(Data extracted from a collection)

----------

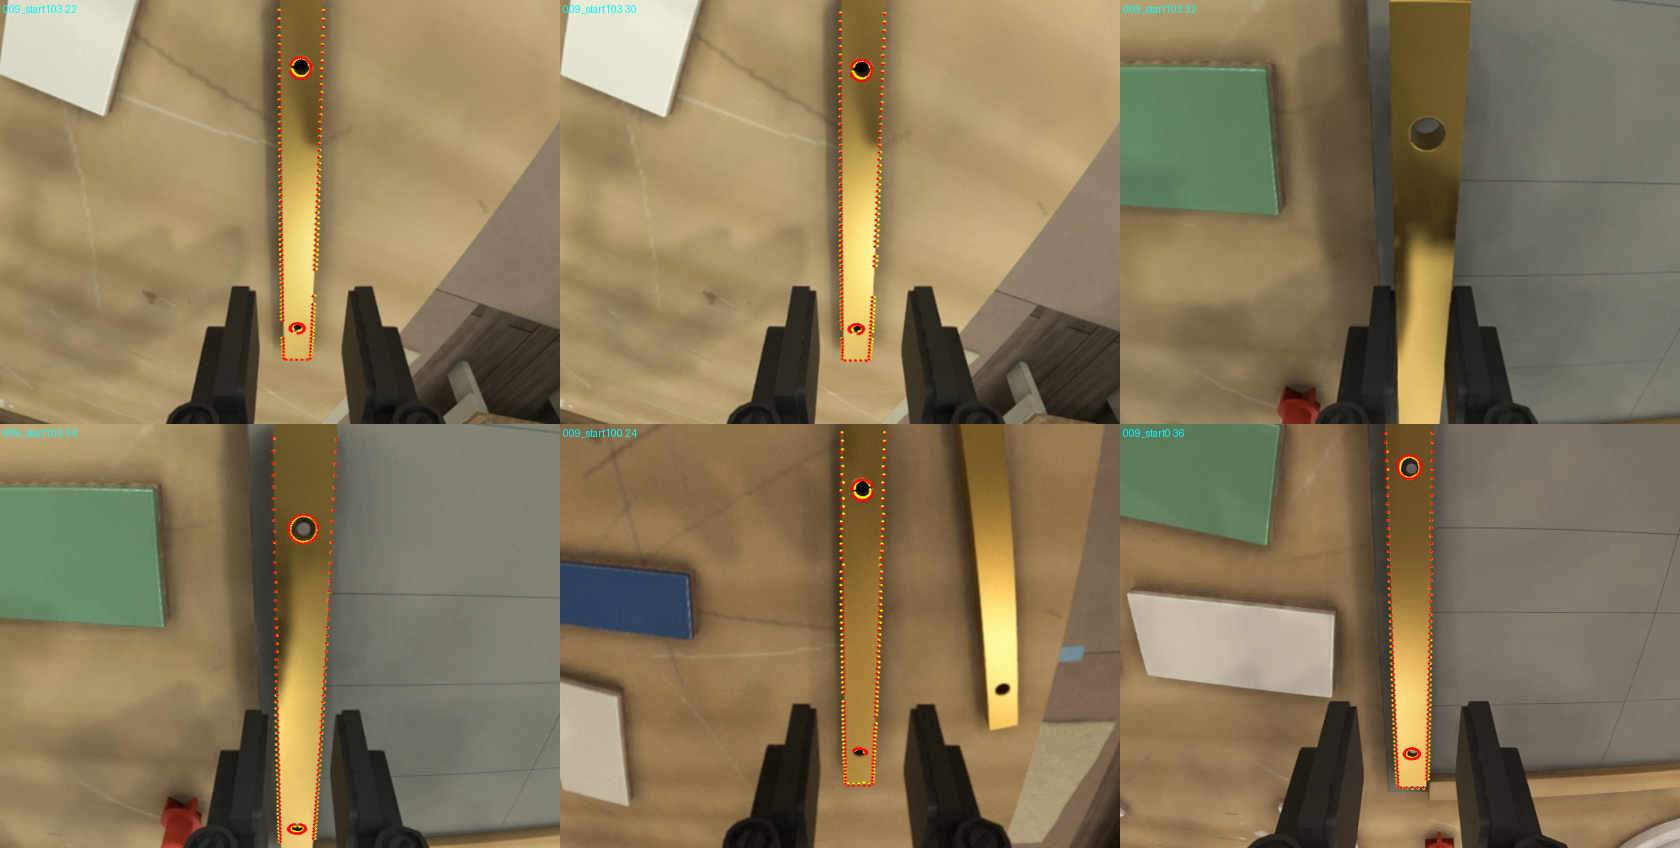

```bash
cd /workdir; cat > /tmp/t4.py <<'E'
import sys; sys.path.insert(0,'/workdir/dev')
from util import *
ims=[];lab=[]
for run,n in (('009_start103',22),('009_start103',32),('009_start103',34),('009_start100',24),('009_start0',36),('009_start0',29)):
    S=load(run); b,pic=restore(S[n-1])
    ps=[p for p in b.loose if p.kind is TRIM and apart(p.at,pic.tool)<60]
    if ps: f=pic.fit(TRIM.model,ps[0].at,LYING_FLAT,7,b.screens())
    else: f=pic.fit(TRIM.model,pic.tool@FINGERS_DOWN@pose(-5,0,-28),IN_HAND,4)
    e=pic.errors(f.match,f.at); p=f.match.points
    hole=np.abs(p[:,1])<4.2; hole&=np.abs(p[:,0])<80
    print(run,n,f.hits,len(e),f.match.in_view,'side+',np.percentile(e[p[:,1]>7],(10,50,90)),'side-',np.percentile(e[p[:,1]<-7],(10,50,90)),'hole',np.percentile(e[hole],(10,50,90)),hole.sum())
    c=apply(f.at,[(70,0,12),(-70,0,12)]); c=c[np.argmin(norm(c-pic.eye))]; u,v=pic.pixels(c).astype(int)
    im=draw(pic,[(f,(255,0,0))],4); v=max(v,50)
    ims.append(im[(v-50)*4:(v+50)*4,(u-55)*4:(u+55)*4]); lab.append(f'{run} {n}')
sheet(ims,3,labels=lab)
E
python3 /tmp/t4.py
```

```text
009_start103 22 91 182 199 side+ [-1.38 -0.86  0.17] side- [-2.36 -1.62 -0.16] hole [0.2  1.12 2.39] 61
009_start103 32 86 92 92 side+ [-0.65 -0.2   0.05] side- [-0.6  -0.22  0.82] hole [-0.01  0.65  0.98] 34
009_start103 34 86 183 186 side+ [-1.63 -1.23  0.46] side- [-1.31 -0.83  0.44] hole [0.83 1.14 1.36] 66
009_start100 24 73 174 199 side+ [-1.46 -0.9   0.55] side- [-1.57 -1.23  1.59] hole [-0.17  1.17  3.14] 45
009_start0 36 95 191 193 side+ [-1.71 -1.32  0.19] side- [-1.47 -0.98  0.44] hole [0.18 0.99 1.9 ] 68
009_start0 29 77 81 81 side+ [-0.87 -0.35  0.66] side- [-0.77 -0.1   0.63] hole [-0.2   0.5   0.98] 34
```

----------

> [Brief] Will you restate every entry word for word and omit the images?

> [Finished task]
```bash
cd /workdir; cat > /tmp/t4.py <<'E'
import sys; sys.path.insert(0,'/workdir/dev')
from util import *
ims=[];lab=[]
for run,n in (('009_start103',22),('009_start103',32),('009_start103',34),('009_start100',24),('009_start0',36),('009_start0',29)):
    S=load(run); b,pic=restore(S[n-1])
    ps=[p for p in b.loose if p.kind is TRIM and apart(p.at,pic.tool)<60]
    if ps: f=pic.fit(TRIM.model,ps[0].at,LYING_FLAT,7,b.screens())
    else: f=pic.fit(TRIM.model,pic.tool@FINGERS_DOWN@pose(-5,0,-28),IN_HAND,4)
    e=pic.errors(f.match,f.at); p=f.match.points
    hole=np.abs(p[:,1])<4.2; hole&=np.abs(p[:,0])<80
    print(run,n,f.hits,len(e),f.match.in_view,'side+',np.percentile(e[p[:,1]>7],(10,50,90)),'side-',np.percentile(e[p[:,1]<-7],(10,50,90)),'hole',np.percentile(e[hole],(10,50,90)),hole.sum())
    c=apply(f.at,[(70,0,12),(-70,0,12)]); c=c[np.argmin(norm(c-pic.eye))]; u,v=pic.pixels(c).astype(int)
    im=draw(pic,[(f,(255,0,0))],4); v=max(v,50)
    ims.append(im[(v-50)*4:(v+50)*4,(u-55)*4:(u+55)*4]); lab.append(f'{run} {n}')
sheet(ims,3,labels=lab)
E
python3 /tmp/t4.py
```

```text
009_start103 22 91 182 199 side+ [-1.38 -0.86  0.17] side- [-2.36 -1.62 -0.16] hole [0.2  1.12 2.39] 61
009_start103 32 86 92 92 side+ [-0.65 -0.2   0.05] side- [-0.6  -0.22  0.82] hole [-0.01  0.65  0.98] 34
009_start103 34 86 183 186 side+ [-1.63 -1.23  0.46] side- [-1.31 -0.83  0.44] hole [0.83 1.14 1.36] 66
009_start100 24 73 174 199 side+ [-1.46 -0.9   0.55] side- [-1.57 -1.23  1.59] hole [-0.17  1.17  3.14] 45
009_start0 36 95 191 193 side+ [-1.71 -1.32  0.19] side- [-1.47 -0.98  0.44] hole [0.18 0.99 1.9 ] 68
009_start0 29 77 81 81 side+ [-0.87 -0.35  0.66] side- [-0.77 -0.1   0.63] hole [-0.2   0.5   0.98] 34
```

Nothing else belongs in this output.